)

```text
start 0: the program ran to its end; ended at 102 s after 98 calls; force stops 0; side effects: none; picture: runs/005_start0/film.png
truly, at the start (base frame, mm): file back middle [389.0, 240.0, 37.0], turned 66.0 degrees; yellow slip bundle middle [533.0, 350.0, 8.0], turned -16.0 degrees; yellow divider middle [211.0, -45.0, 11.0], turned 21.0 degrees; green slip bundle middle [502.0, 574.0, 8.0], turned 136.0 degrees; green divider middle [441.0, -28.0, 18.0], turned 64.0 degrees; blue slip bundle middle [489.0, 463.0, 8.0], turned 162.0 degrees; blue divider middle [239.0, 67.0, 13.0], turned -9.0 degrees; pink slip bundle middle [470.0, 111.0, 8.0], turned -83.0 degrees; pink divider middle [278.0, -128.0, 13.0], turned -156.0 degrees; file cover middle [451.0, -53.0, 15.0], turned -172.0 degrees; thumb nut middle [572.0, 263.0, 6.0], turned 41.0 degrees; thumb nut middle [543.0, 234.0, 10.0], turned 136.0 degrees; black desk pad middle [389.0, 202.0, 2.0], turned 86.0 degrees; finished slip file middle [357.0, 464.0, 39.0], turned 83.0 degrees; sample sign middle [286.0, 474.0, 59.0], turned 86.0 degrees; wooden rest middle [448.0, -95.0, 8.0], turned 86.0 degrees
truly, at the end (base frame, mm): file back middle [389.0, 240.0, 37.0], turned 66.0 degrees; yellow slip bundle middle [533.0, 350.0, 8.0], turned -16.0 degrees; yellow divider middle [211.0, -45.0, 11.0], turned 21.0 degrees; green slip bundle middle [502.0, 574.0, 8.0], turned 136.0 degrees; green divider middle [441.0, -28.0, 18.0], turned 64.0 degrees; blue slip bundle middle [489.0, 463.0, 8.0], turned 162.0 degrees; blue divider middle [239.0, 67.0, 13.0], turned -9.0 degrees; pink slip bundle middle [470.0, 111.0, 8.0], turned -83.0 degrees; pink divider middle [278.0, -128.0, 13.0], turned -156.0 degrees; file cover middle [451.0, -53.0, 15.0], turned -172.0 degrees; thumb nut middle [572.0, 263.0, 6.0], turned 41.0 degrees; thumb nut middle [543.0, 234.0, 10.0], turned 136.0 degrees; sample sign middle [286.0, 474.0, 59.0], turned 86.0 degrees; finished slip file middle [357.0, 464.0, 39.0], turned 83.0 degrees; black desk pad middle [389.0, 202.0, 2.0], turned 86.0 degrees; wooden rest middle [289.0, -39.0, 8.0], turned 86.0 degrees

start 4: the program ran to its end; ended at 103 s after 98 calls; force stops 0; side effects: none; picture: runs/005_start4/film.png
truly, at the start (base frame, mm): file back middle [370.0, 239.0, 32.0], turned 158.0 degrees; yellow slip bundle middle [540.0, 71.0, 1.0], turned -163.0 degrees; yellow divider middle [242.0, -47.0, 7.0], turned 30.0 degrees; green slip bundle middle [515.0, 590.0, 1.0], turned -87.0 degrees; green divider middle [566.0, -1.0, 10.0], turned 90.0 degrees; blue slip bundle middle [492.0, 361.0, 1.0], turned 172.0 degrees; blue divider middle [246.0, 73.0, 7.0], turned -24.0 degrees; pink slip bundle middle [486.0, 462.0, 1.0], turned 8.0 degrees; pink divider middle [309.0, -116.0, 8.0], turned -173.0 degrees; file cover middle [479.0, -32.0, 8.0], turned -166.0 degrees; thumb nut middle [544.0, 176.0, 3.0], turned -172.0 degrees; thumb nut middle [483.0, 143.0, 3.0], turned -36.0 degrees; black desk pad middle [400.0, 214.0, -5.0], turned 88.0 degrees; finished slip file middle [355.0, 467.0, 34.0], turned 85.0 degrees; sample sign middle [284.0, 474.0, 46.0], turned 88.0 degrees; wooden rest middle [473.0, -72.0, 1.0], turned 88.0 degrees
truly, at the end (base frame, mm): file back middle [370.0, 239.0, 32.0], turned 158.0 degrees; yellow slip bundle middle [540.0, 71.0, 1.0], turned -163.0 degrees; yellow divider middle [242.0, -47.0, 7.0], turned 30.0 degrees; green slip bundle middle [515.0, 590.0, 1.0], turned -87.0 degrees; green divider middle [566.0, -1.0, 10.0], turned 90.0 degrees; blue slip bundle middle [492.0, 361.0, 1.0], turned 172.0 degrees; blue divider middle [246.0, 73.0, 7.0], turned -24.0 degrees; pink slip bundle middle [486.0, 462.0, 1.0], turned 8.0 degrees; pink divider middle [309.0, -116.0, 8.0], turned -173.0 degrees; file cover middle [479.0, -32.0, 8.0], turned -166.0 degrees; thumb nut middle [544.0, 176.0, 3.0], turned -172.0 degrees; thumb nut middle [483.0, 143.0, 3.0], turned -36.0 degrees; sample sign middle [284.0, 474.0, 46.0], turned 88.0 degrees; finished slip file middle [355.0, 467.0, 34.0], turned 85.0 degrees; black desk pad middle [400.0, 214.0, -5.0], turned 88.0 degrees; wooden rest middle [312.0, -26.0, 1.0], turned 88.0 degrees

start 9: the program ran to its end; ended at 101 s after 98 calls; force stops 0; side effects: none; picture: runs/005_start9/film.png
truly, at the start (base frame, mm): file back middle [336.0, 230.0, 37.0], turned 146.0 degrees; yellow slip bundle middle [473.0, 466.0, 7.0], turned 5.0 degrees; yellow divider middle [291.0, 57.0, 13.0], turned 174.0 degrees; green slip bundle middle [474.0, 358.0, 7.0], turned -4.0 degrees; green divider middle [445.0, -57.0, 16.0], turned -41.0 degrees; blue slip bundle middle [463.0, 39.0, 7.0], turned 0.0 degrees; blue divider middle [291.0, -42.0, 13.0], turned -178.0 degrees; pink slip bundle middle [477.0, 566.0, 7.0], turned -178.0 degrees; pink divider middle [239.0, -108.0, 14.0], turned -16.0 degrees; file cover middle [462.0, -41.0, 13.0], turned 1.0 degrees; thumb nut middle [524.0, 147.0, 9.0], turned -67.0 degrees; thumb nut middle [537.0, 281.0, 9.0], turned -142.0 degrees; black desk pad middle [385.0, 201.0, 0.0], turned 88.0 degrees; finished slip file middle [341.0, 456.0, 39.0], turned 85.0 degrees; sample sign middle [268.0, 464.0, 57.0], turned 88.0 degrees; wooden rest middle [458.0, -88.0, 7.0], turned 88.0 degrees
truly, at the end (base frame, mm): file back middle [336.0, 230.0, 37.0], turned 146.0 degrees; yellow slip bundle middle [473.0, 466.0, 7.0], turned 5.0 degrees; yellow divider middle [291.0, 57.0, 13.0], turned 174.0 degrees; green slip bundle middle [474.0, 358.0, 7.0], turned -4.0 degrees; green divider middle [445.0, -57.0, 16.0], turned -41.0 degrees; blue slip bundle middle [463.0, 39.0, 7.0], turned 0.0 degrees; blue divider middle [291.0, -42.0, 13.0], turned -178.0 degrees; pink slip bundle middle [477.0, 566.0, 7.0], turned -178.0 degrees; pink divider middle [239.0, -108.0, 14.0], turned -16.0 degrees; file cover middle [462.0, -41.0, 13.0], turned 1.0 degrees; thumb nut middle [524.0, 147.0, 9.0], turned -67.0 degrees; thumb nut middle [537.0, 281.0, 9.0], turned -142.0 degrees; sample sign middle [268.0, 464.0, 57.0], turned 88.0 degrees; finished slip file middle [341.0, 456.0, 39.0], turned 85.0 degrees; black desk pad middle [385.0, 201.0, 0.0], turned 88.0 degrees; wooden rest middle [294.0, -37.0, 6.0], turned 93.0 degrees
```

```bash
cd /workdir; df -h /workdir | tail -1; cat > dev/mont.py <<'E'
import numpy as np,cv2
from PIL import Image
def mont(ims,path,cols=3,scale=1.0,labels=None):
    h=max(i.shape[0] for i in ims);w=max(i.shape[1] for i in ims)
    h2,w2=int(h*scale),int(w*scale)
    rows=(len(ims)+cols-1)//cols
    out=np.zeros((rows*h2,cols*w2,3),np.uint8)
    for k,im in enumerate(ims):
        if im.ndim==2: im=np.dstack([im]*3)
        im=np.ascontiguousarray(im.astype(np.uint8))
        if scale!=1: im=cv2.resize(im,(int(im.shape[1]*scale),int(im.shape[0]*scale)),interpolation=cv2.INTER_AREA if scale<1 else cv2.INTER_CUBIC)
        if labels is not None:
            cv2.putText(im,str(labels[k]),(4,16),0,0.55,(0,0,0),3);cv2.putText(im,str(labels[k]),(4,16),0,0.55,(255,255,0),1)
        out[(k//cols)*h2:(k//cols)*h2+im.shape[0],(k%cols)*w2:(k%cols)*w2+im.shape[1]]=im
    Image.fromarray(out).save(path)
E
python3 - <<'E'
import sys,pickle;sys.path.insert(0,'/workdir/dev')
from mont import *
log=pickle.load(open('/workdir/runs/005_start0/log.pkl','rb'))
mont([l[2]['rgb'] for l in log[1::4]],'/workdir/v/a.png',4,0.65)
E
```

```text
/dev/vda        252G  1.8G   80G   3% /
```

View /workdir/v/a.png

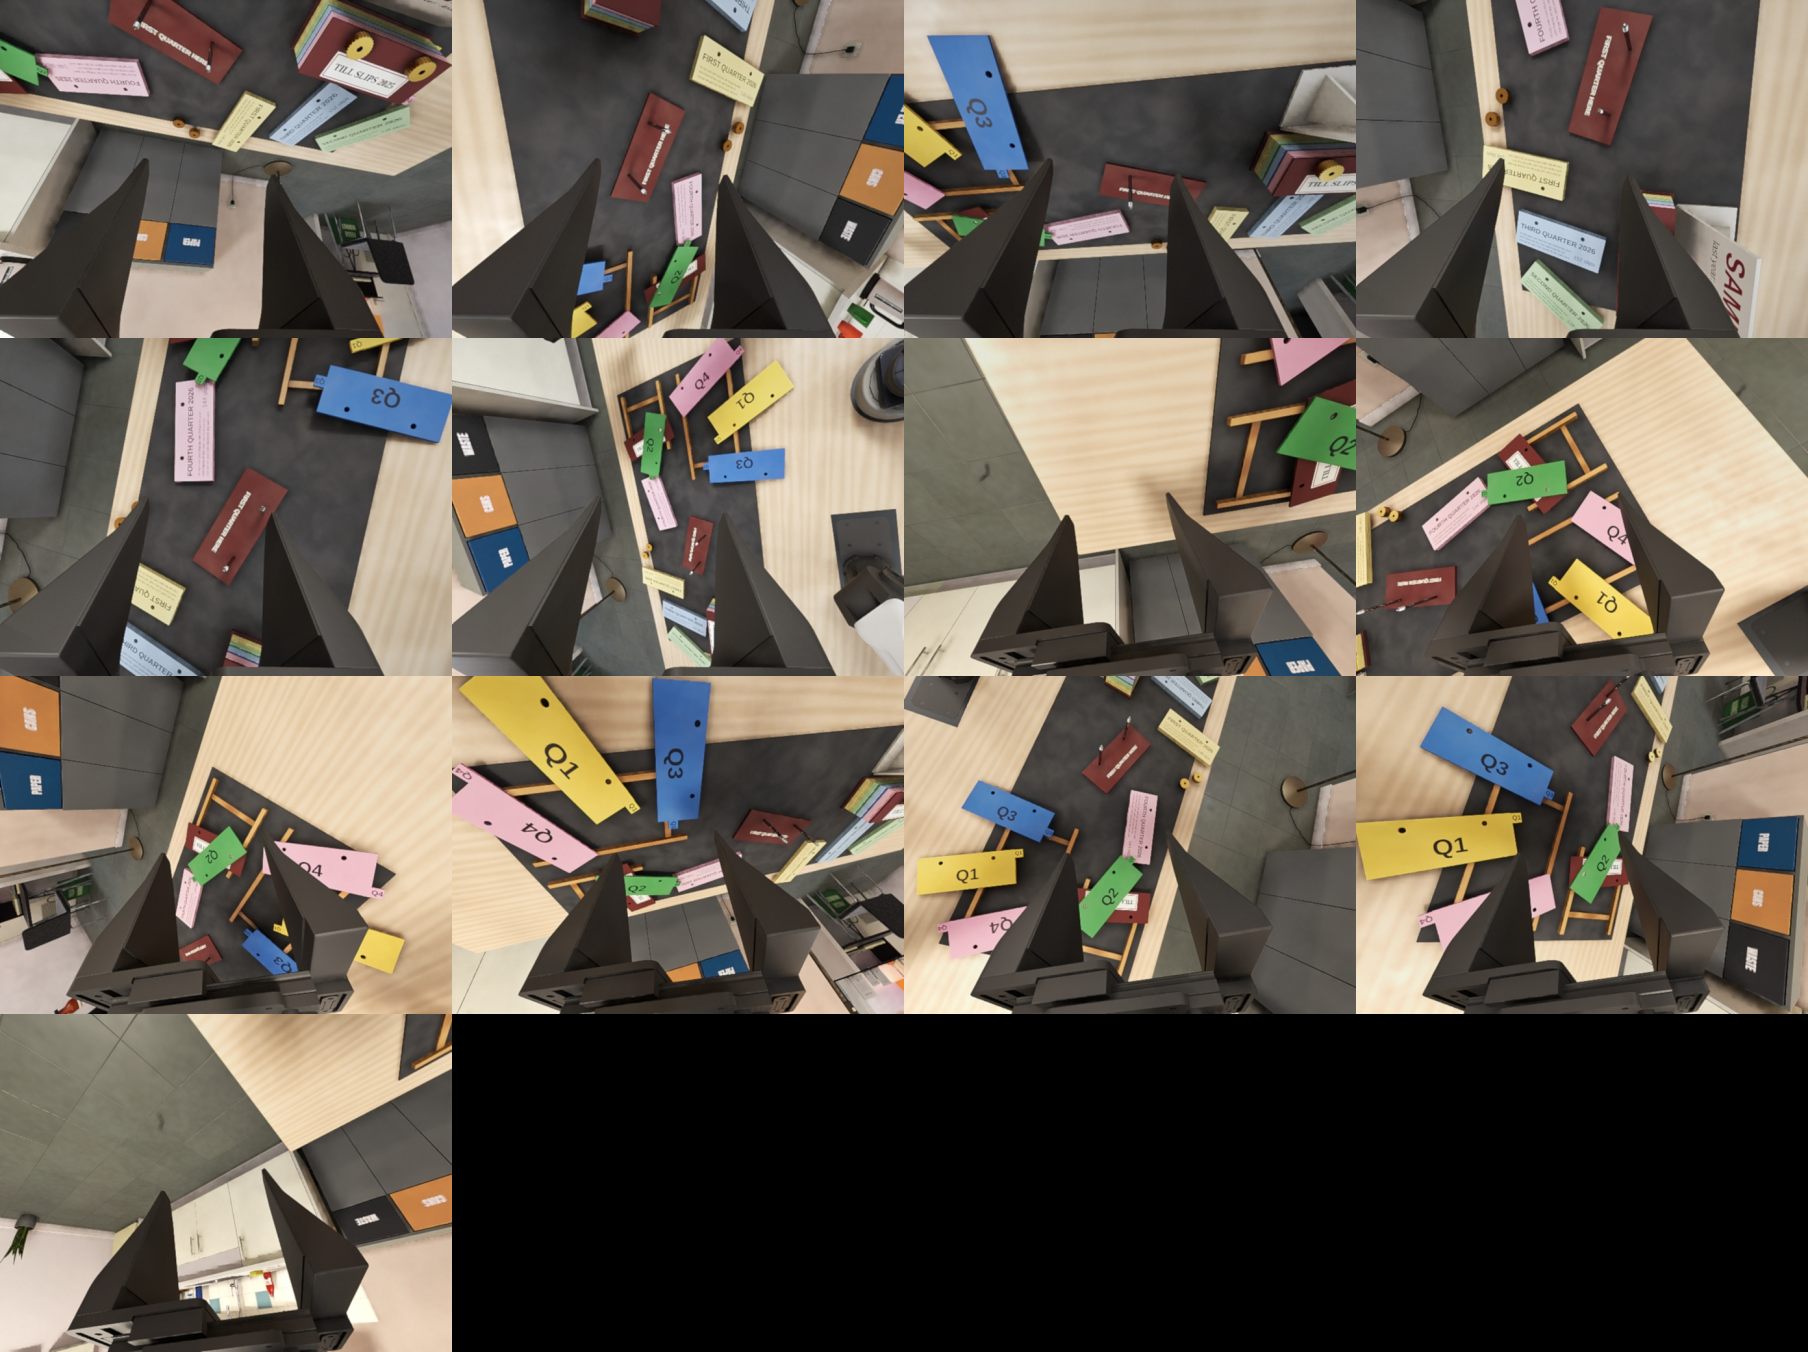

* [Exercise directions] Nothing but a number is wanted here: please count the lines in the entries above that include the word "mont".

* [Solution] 4